WHO menyimpulkan bahwa tes keperawanan atau tes dua jari, yang masih dilakukan di beberapa negara untuk membuktikan keperawanan anak perempuan, adalah tidak ilmiah.
Penerapan tes keperawanan terjadi di sejumlah negara di seluruh dunia, kata Human Rights Watch. Misalnya, pemerintah Afghanistan sering menuduh perempuan dan anak gadis melakukan kejahatan moral, seperti zina dan dan menyatakan zina harus dibuktikan melalui tes keperawanan.
Tes ini bisa dilakukan dua atau tiga kali pada perempuan yang sama karena keputusan yang buruk atau prosedur yang dianggap keliru sehingga harus diulangi. Kadang-kadang ia juga dikenakan secara paksa kepada perempuan yang dituduh melakukan kejahatan lain, seperti perampokan dan penyerangan.
Di Timur Tengah dan Afrika Utara, banyak perempuan menjalani tes keperawanan dalam berbagai keadaan, termasuk atas perintah keluarga mereka. Pada 2011, beberapa demonstran di Mesir bersaksi bahwa seorang dokter militer memaksa mereka melewati tes keperawanan.
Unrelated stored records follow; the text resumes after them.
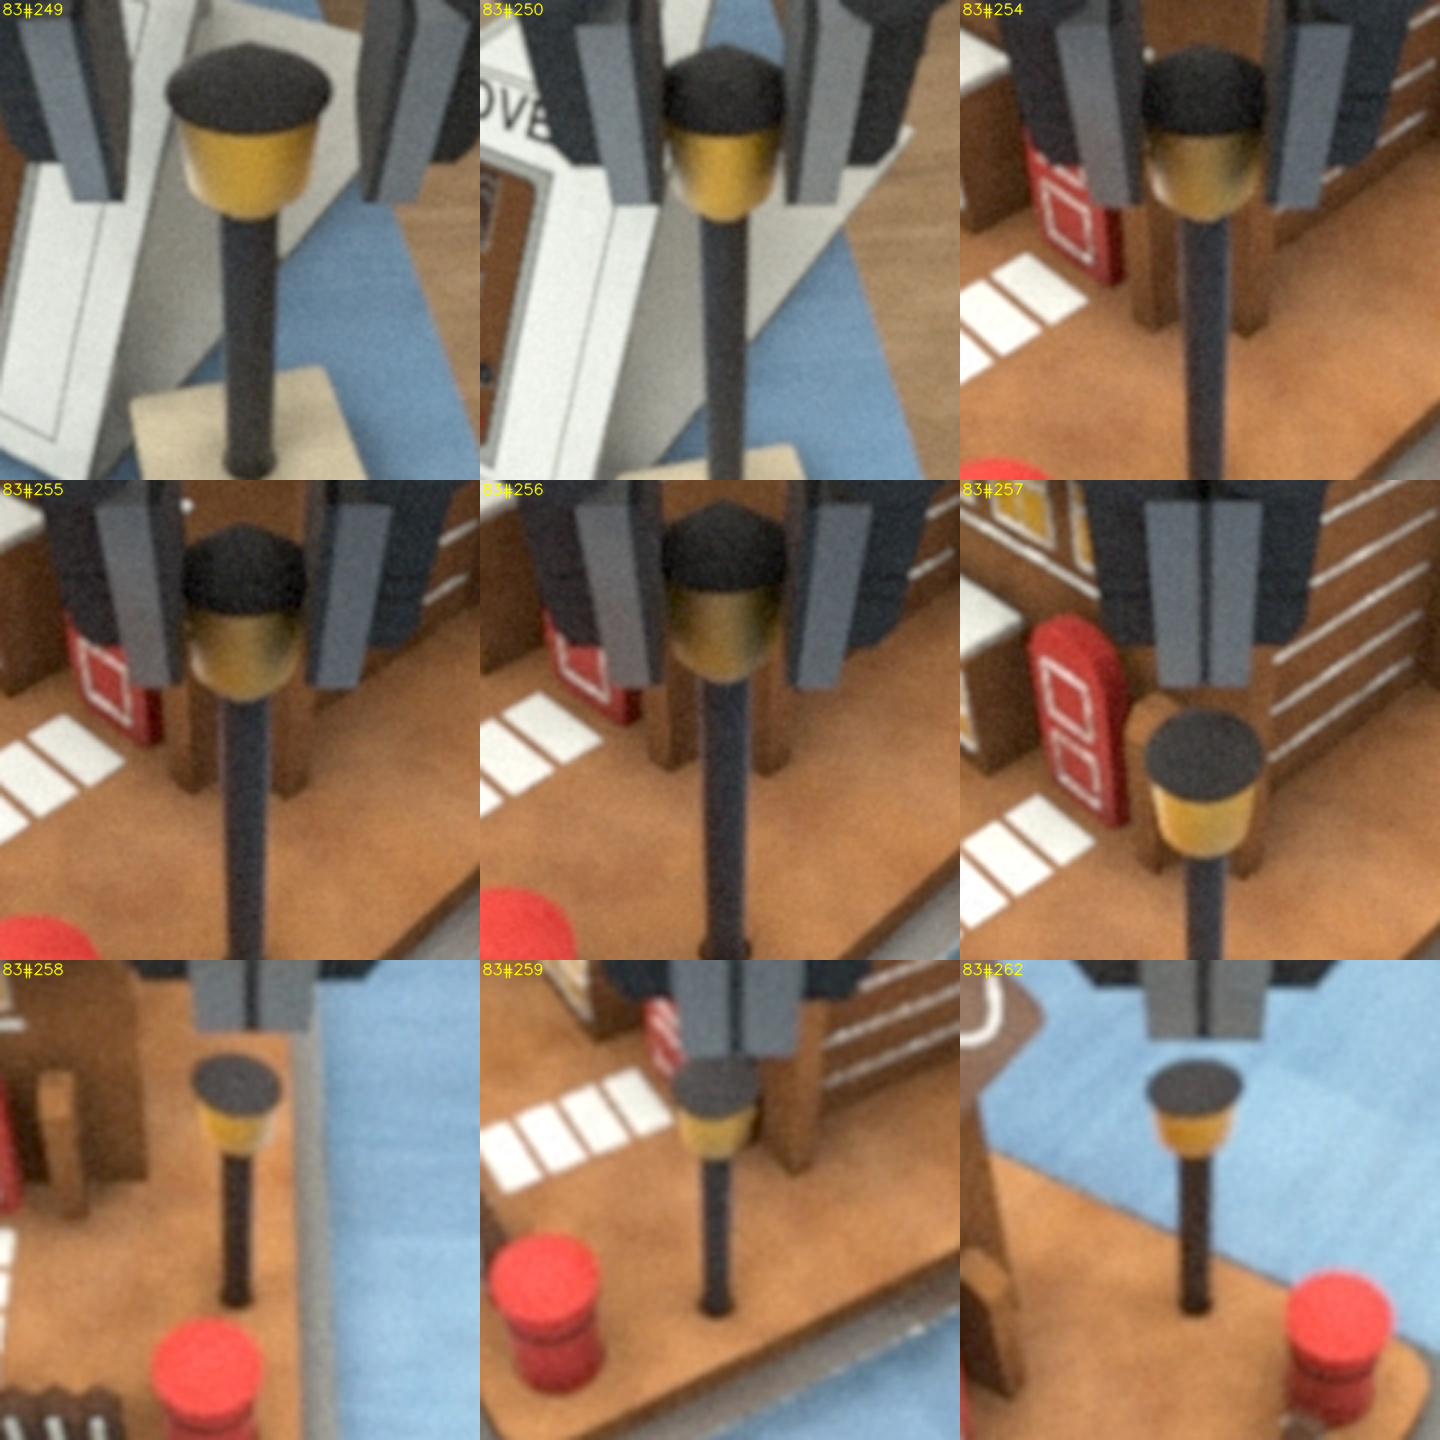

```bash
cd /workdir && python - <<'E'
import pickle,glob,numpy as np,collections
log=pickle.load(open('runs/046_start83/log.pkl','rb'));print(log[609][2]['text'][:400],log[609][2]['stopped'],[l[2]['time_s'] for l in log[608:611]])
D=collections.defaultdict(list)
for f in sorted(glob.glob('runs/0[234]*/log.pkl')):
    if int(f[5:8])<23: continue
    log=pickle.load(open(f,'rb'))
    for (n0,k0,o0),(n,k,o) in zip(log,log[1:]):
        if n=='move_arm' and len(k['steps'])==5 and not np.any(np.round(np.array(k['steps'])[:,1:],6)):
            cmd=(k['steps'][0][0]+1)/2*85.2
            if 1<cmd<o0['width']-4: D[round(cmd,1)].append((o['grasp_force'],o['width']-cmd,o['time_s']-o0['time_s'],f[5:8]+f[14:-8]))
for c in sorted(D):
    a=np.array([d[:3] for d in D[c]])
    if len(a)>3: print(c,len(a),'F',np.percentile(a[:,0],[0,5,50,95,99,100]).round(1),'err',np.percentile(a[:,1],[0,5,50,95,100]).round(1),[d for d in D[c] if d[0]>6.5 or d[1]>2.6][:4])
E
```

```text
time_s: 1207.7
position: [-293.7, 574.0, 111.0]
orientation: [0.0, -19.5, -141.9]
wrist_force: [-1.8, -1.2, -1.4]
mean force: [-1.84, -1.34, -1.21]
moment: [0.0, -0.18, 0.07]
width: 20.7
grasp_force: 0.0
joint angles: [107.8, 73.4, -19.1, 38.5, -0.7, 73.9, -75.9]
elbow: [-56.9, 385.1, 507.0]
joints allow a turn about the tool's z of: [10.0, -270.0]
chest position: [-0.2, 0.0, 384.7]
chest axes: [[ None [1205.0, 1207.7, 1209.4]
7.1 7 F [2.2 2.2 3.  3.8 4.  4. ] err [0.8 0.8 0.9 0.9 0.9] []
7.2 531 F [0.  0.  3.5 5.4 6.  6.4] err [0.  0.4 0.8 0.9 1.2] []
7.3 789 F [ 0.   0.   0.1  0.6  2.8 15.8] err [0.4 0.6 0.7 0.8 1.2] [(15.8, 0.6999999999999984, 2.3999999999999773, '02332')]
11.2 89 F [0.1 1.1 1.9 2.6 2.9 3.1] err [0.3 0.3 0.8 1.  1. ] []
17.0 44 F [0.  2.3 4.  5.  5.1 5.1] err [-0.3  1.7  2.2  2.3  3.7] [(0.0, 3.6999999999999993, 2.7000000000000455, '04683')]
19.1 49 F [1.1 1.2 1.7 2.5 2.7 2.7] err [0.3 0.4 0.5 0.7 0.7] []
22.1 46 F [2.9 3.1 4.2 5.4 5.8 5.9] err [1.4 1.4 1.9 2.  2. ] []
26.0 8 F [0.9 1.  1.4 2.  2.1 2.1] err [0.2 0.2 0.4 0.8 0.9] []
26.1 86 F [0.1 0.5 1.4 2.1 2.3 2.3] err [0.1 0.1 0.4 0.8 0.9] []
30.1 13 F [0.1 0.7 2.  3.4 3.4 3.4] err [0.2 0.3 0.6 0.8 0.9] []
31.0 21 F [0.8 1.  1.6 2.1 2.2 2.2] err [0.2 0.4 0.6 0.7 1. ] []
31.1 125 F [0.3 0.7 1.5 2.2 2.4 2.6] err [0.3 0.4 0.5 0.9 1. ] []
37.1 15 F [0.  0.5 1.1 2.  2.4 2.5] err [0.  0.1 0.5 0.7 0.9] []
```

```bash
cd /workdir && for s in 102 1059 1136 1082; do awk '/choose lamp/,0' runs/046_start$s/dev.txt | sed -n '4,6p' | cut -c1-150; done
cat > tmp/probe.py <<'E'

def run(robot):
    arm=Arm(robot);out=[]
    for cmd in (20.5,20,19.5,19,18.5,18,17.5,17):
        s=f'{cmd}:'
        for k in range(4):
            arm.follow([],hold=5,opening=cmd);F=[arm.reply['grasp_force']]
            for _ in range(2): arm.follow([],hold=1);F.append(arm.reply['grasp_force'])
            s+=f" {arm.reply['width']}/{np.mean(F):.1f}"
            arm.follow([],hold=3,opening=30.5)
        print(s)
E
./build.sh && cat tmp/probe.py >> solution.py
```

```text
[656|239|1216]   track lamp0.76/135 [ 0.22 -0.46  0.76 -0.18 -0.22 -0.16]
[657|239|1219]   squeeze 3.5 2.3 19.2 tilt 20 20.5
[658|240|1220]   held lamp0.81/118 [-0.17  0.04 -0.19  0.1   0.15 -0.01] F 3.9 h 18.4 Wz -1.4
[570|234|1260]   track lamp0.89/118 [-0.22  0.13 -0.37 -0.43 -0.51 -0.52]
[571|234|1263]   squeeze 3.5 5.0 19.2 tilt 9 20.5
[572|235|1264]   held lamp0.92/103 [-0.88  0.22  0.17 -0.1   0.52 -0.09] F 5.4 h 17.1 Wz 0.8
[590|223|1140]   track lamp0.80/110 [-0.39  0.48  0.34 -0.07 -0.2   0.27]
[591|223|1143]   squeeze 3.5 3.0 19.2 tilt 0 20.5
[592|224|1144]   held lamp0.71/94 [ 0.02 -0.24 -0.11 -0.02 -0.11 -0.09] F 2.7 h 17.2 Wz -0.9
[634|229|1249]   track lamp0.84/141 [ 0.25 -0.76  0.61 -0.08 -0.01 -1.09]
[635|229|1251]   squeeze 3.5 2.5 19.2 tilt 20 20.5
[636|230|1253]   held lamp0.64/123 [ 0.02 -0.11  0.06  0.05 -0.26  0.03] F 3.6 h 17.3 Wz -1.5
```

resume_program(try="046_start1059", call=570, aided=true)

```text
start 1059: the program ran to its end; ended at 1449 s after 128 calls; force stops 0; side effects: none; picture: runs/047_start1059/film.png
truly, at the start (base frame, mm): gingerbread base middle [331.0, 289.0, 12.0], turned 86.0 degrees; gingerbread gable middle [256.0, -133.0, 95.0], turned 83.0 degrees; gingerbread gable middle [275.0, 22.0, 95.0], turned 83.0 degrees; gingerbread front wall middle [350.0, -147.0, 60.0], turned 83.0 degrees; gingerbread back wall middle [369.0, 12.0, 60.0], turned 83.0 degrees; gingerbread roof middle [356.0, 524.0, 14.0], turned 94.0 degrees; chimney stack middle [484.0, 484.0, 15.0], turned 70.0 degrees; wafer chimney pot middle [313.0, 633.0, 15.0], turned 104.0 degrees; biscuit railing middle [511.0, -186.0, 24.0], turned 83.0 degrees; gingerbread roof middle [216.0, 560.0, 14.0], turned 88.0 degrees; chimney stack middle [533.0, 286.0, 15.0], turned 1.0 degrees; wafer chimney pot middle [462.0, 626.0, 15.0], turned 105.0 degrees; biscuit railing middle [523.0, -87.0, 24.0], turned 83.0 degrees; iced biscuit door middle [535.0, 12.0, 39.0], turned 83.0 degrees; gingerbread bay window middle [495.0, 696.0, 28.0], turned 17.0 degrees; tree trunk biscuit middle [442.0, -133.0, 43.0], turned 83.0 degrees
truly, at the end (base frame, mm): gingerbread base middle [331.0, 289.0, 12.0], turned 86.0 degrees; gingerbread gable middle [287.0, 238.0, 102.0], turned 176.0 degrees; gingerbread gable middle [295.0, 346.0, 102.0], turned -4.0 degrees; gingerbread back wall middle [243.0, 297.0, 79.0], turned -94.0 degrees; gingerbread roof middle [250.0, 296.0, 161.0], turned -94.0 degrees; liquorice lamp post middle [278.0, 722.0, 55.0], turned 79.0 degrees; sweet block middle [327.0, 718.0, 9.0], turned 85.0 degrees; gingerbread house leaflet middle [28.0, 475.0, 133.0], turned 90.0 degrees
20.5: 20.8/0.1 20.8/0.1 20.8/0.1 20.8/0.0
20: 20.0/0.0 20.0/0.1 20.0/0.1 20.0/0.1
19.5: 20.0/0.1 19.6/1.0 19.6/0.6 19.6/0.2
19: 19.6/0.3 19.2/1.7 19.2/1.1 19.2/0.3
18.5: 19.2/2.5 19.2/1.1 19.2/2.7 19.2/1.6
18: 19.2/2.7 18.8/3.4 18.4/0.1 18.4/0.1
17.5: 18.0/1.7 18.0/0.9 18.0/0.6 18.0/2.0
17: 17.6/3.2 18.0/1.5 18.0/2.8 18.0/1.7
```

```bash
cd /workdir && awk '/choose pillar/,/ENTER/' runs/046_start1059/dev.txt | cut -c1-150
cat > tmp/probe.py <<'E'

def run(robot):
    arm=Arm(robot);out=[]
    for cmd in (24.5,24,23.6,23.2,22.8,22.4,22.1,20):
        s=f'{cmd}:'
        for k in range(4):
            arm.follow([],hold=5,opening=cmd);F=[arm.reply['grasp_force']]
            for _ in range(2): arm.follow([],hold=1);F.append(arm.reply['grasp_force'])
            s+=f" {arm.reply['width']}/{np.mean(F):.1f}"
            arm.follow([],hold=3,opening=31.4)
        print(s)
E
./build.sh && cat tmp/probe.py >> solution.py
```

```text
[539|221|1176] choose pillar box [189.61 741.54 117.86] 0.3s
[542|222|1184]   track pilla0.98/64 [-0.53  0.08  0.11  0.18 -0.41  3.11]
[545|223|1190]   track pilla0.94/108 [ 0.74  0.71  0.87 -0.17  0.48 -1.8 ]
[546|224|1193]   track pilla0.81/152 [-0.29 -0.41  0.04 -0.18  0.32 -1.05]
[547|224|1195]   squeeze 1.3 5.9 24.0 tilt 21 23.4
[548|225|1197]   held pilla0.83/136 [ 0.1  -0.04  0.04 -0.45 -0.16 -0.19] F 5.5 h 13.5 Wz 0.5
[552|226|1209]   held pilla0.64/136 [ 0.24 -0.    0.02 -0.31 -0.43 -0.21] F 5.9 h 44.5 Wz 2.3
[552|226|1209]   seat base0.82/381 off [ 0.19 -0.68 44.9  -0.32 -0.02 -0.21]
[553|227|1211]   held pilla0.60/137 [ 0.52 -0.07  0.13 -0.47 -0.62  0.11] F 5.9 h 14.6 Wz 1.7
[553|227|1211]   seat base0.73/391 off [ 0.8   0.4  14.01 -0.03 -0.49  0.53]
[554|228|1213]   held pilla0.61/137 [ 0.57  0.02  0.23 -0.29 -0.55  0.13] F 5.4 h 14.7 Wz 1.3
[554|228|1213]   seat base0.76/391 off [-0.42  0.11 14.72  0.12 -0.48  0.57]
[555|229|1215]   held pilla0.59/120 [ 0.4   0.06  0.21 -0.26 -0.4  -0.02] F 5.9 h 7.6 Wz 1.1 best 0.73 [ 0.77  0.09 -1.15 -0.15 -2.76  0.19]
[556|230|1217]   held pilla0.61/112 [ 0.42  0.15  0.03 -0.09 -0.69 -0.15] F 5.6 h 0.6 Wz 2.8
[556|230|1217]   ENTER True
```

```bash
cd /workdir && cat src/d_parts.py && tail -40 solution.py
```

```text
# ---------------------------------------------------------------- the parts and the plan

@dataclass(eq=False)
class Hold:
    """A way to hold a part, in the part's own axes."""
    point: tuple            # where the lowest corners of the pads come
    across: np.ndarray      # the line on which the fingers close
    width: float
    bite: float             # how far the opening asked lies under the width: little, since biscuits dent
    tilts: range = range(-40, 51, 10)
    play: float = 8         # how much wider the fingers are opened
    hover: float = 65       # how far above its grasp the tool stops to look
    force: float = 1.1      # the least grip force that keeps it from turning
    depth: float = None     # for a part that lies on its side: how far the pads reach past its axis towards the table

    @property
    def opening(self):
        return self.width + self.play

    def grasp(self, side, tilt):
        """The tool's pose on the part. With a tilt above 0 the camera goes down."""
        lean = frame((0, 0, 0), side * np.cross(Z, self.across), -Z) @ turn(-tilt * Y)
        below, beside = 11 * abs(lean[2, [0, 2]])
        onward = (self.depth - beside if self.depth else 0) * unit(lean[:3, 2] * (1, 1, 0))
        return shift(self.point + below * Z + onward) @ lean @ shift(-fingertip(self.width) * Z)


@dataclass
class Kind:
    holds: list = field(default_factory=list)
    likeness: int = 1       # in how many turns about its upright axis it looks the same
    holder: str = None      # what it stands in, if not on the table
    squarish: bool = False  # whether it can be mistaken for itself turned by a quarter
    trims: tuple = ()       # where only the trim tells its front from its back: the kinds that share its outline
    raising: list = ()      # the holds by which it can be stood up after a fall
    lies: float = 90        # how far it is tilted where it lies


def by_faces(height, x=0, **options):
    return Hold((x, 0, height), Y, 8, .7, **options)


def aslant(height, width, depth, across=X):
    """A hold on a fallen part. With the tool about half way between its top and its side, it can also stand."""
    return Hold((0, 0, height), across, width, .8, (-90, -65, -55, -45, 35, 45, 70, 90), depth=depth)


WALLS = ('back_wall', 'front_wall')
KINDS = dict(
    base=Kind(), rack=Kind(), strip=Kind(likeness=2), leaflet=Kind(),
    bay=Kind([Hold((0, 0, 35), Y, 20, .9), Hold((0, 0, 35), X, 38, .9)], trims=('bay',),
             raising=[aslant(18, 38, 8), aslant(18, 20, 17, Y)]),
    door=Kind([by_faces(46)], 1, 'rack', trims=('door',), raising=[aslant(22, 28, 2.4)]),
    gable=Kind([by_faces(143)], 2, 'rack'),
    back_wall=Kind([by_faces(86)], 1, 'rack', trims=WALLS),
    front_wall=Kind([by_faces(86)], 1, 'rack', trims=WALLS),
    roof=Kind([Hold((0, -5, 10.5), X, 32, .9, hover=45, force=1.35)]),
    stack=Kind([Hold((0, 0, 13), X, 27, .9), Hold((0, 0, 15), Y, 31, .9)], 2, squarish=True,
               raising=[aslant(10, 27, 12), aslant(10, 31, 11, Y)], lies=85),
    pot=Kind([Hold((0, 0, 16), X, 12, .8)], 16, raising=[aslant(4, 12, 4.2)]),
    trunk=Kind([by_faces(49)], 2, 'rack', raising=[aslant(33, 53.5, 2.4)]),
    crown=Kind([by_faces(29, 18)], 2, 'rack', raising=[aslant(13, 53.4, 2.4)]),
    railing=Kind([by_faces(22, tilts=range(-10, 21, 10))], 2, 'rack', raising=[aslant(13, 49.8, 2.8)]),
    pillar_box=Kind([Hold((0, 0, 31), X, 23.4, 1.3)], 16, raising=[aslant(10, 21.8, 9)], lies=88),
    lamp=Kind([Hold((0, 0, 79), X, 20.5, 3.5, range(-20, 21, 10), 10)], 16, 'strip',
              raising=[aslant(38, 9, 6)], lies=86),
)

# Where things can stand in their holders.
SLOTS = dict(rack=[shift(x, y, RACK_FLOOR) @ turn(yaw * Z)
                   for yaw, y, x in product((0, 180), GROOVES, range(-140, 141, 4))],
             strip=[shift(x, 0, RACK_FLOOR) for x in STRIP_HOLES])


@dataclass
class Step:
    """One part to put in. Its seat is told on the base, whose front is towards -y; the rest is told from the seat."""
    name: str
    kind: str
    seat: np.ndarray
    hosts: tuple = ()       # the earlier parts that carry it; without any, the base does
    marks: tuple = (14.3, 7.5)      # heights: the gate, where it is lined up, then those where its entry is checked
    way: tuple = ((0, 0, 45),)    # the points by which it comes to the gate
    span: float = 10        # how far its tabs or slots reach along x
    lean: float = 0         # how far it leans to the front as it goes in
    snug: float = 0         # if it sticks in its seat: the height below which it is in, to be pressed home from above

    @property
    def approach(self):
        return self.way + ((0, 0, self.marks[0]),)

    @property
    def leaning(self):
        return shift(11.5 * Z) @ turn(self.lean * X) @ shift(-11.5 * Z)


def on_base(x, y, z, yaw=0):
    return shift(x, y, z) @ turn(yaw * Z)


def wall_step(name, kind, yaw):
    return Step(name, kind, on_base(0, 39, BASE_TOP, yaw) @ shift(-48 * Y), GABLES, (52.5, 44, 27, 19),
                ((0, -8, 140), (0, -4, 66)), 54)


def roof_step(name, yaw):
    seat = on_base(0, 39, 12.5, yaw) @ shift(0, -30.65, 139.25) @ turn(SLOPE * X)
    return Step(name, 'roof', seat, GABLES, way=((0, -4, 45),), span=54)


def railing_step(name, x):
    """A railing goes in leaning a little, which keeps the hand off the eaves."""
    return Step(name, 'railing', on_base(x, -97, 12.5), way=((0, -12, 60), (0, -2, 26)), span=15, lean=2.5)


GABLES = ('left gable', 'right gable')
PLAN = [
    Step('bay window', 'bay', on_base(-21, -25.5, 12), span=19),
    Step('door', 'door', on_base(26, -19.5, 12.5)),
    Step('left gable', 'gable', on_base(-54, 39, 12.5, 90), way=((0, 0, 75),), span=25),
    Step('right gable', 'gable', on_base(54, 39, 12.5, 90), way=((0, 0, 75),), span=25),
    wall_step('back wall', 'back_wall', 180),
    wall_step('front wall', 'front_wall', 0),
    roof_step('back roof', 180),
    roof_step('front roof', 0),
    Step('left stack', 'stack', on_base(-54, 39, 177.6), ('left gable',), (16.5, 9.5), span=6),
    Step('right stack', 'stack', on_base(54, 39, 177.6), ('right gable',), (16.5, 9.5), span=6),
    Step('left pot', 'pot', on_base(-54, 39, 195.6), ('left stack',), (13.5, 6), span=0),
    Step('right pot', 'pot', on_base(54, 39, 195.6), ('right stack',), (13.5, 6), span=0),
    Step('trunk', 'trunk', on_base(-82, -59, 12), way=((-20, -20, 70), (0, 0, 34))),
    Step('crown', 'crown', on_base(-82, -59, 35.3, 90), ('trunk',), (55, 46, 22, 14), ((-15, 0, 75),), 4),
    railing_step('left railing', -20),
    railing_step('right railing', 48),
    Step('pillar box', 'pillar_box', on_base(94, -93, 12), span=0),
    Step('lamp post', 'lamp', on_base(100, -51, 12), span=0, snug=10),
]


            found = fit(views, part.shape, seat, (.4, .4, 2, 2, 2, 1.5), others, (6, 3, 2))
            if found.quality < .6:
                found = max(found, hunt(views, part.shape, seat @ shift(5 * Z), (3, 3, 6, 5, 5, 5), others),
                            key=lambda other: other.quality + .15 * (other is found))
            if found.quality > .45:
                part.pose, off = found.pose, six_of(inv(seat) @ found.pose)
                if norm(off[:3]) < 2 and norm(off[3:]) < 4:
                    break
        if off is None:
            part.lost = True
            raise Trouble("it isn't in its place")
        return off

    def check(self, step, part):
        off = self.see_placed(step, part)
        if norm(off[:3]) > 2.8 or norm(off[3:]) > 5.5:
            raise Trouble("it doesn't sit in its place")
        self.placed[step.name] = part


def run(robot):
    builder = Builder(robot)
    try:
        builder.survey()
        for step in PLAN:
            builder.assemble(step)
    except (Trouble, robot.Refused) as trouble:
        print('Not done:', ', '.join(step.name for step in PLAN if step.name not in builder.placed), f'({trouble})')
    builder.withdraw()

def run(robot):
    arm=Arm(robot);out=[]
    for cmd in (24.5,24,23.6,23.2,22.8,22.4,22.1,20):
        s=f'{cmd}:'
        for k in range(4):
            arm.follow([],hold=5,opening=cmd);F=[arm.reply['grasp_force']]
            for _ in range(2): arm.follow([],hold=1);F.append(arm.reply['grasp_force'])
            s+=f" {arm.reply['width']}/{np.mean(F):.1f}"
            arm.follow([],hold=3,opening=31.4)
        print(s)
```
Sebuah pengadilan tata usaha Mesir memutuskan bahwa tes keperawanan pada perempuan dalam tahanan merupakan tindakan ilegal, melanggar hak perempuan dan menjatuhkan martabat mereka.
Namun pada Maret 2012, satu-satunya perwira militer yang dituntut karena lakukan tes keperawanan dibebaskan. Meskipun sudah ada putusan pengadilan, praktik ilegal ini masih dilakukan dalam rumah tahanan Mesir.
Di Indonesia, kepolisian memasukkan tes keperawanan sebagai bagian dari seleksi kesehatan calon polwan. Beberapa polwan senior menyatakan keberatan dan menuntut tes tersebut dihapus.
Tes keperawanan telah diakui secara internasional sebagai pelanggaran hak asasi manusia, berdasarkan pasal 7 dari Kovenan Internasional tentang Hak-hak Sipil dan Politik (ICCPR) dan pasal 16 pada Konvensi Menentang Penyiksaan, keduanya sudah diratifikasi banyak negara termasuk Indonesia.